Sacit bu karara çok sevinir ve eski günlerin üstüne bir kara çarşaf çeker. Hemen Kamuran kocasından boşanır. Sacit ise Adana'daki işlerini halledip İstanbul'a döner. Artık Sacit kendine yeni ve temiz bir sayfa açmıştır.
Romanın Konusu
İstanbul'un mesire yerlerinde geçen bu günkü deyimiyle, sosyete kesimin yaşantısından olaylar nakledilir. Bu olaylarla dönemin siyasi ve sosyal şartları arasında sıkı bir ilişki vardır. Böylesine bir özgürlüğü yaşamamış İstanbul'un zengin ve hafif meşrep kadınlarının yaşantıları gözler önüne serilir.

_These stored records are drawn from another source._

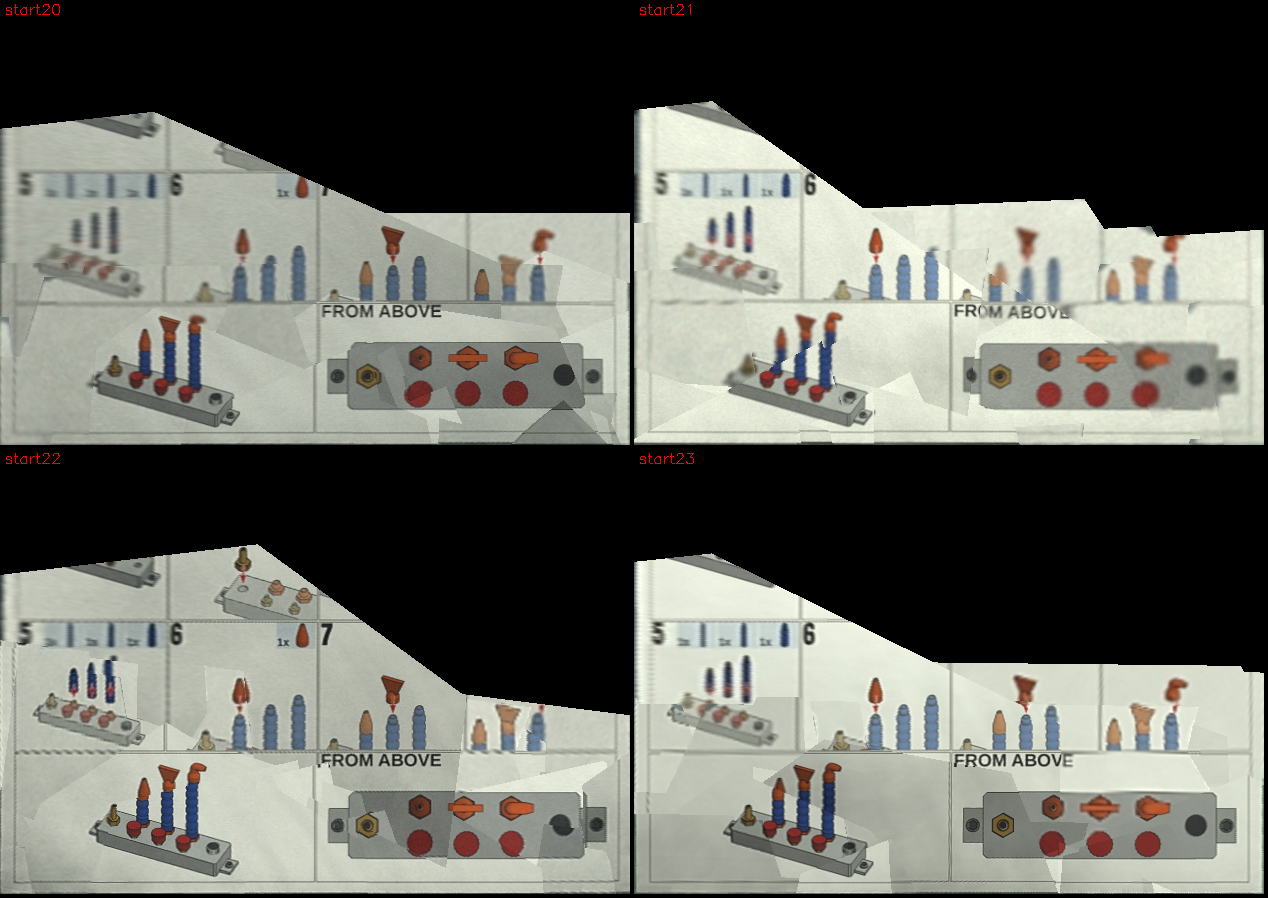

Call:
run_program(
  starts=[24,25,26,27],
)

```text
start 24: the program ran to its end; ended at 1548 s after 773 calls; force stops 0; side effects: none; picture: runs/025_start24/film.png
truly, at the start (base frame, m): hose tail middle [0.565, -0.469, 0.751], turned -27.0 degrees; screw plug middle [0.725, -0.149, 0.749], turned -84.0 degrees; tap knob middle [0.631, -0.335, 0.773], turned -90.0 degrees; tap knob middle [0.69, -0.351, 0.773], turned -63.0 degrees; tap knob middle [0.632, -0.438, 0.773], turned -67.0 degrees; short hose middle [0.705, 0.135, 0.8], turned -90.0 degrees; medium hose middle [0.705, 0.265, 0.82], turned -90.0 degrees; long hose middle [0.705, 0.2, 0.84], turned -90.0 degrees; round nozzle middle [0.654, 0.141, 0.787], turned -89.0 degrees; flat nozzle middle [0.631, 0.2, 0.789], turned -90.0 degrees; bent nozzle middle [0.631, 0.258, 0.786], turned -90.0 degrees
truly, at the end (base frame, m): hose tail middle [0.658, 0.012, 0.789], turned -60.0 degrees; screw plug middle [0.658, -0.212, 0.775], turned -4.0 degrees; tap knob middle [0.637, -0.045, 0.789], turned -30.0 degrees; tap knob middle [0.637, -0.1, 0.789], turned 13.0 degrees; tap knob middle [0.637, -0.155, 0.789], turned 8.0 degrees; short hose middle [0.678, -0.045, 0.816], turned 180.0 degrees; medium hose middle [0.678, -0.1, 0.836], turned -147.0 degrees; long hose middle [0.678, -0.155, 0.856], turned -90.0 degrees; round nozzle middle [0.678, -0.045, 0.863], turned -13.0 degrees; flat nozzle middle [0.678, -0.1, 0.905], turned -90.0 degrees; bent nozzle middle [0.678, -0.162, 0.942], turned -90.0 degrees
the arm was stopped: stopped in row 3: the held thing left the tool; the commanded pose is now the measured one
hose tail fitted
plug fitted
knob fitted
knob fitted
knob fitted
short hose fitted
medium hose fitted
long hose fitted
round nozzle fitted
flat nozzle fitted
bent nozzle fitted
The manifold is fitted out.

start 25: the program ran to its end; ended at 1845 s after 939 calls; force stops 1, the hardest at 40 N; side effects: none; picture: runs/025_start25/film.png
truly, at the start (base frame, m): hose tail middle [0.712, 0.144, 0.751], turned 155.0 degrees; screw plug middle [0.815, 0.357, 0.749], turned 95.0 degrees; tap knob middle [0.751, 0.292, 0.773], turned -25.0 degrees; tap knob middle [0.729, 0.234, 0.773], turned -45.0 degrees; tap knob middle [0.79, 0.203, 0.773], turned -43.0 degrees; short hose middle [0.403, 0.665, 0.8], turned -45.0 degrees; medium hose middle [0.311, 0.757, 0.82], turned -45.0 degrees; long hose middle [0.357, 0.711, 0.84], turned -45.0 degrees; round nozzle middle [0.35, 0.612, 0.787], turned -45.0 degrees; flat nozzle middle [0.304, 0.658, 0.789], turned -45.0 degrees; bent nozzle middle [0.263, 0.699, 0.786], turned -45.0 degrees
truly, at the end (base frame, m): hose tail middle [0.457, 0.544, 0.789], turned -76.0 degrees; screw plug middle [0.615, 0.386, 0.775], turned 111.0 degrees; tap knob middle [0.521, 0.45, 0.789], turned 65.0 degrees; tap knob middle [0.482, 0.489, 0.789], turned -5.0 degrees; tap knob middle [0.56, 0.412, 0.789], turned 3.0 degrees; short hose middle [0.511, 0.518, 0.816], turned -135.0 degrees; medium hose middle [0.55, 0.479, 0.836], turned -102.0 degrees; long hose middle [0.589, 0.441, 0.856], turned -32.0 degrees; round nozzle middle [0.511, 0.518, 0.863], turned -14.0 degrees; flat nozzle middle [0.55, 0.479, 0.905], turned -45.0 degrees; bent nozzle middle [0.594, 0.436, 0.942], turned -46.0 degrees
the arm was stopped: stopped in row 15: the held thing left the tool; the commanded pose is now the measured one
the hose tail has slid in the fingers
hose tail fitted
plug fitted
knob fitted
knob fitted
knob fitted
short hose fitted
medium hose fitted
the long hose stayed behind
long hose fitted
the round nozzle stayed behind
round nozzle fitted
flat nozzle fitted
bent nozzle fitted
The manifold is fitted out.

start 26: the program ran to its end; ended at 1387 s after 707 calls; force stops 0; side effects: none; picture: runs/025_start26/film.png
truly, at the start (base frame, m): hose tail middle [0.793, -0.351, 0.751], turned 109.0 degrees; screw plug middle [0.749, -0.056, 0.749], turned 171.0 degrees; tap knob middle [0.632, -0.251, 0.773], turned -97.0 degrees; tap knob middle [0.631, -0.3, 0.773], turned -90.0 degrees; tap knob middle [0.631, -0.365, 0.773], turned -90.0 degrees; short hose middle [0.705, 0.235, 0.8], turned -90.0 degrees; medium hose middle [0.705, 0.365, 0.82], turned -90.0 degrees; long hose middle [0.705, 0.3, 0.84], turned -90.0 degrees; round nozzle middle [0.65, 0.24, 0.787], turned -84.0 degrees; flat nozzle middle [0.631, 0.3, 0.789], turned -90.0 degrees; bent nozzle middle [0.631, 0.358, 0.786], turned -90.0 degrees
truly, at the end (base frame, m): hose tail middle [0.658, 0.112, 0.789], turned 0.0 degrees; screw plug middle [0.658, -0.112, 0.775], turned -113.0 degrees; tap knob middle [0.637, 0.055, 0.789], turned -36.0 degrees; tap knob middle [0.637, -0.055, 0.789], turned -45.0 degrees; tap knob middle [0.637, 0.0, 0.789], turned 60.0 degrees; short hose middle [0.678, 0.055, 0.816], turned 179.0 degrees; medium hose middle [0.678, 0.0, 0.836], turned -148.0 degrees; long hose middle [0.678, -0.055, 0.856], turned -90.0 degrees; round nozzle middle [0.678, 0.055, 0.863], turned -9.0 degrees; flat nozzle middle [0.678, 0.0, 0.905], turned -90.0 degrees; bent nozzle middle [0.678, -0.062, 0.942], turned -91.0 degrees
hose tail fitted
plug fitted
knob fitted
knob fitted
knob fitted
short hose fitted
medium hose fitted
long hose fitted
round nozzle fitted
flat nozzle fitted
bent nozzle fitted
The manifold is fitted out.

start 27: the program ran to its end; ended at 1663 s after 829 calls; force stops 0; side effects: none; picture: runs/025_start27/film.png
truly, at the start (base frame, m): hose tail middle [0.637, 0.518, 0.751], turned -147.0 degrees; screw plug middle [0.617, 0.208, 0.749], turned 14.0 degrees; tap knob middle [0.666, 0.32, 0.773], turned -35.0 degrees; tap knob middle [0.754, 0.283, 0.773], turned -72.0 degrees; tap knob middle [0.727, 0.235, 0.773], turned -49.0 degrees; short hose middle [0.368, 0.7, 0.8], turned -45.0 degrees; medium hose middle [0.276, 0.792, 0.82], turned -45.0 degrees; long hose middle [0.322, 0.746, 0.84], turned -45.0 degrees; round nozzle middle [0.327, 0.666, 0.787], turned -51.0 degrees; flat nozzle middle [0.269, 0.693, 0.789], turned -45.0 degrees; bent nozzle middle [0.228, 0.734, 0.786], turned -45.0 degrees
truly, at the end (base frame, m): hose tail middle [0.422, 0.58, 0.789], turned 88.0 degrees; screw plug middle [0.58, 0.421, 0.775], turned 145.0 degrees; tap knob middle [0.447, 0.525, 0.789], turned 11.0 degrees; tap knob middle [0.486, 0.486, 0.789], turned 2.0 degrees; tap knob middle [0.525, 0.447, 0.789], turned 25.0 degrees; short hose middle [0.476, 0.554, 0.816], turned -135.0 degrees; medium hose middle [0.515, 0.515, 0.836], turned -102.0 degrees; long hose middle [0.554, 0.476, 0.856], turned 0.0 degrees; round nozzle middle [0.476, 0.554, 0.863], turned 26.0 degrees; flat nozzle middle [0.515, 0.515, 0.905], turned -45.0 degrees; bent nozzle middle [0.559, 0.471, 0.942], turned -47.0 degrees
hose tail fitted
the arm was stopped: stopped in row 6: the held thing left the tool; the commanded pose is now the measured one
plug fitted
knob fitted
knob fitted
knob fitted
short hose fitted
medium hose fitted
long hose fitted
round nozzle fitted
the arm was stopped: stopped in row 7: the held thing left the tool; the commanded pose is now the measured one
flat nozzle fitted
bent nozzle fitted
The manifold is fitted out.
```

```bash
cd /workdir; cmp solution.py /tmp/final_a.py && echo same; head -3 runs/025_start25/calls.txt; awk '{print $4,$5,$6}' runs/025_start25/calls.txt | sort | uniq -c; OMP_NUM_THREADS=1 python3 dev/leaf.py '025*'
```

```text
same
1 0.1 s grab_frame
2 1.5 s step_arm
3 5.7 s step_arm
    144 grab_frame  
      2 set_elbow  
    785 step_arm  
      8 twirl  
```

Oluşan yeni şartlar karşısında insanların nasıl bir dağınık hal aldığı ifade edilmiştir.
Romanın Ana Fikri
Günlük eğlencelerin insana hiçbir fayda getirmeyeceği ve insanın her ne koşulda olursa olsun değişen, gelişen veya oluşan durumlar karşısında her zaman iradesine hakim olmalıdır. Bunun aksi hali toplumsal bozulmanın önlenemeyecek boyutlara ulaşmasına neden olur. Karşılaşılan olaylar ve durumlar karşısında nasıl davranılması gerektiği düşünce imbiğinden geçirilerek uygulamaya konulmalıdır.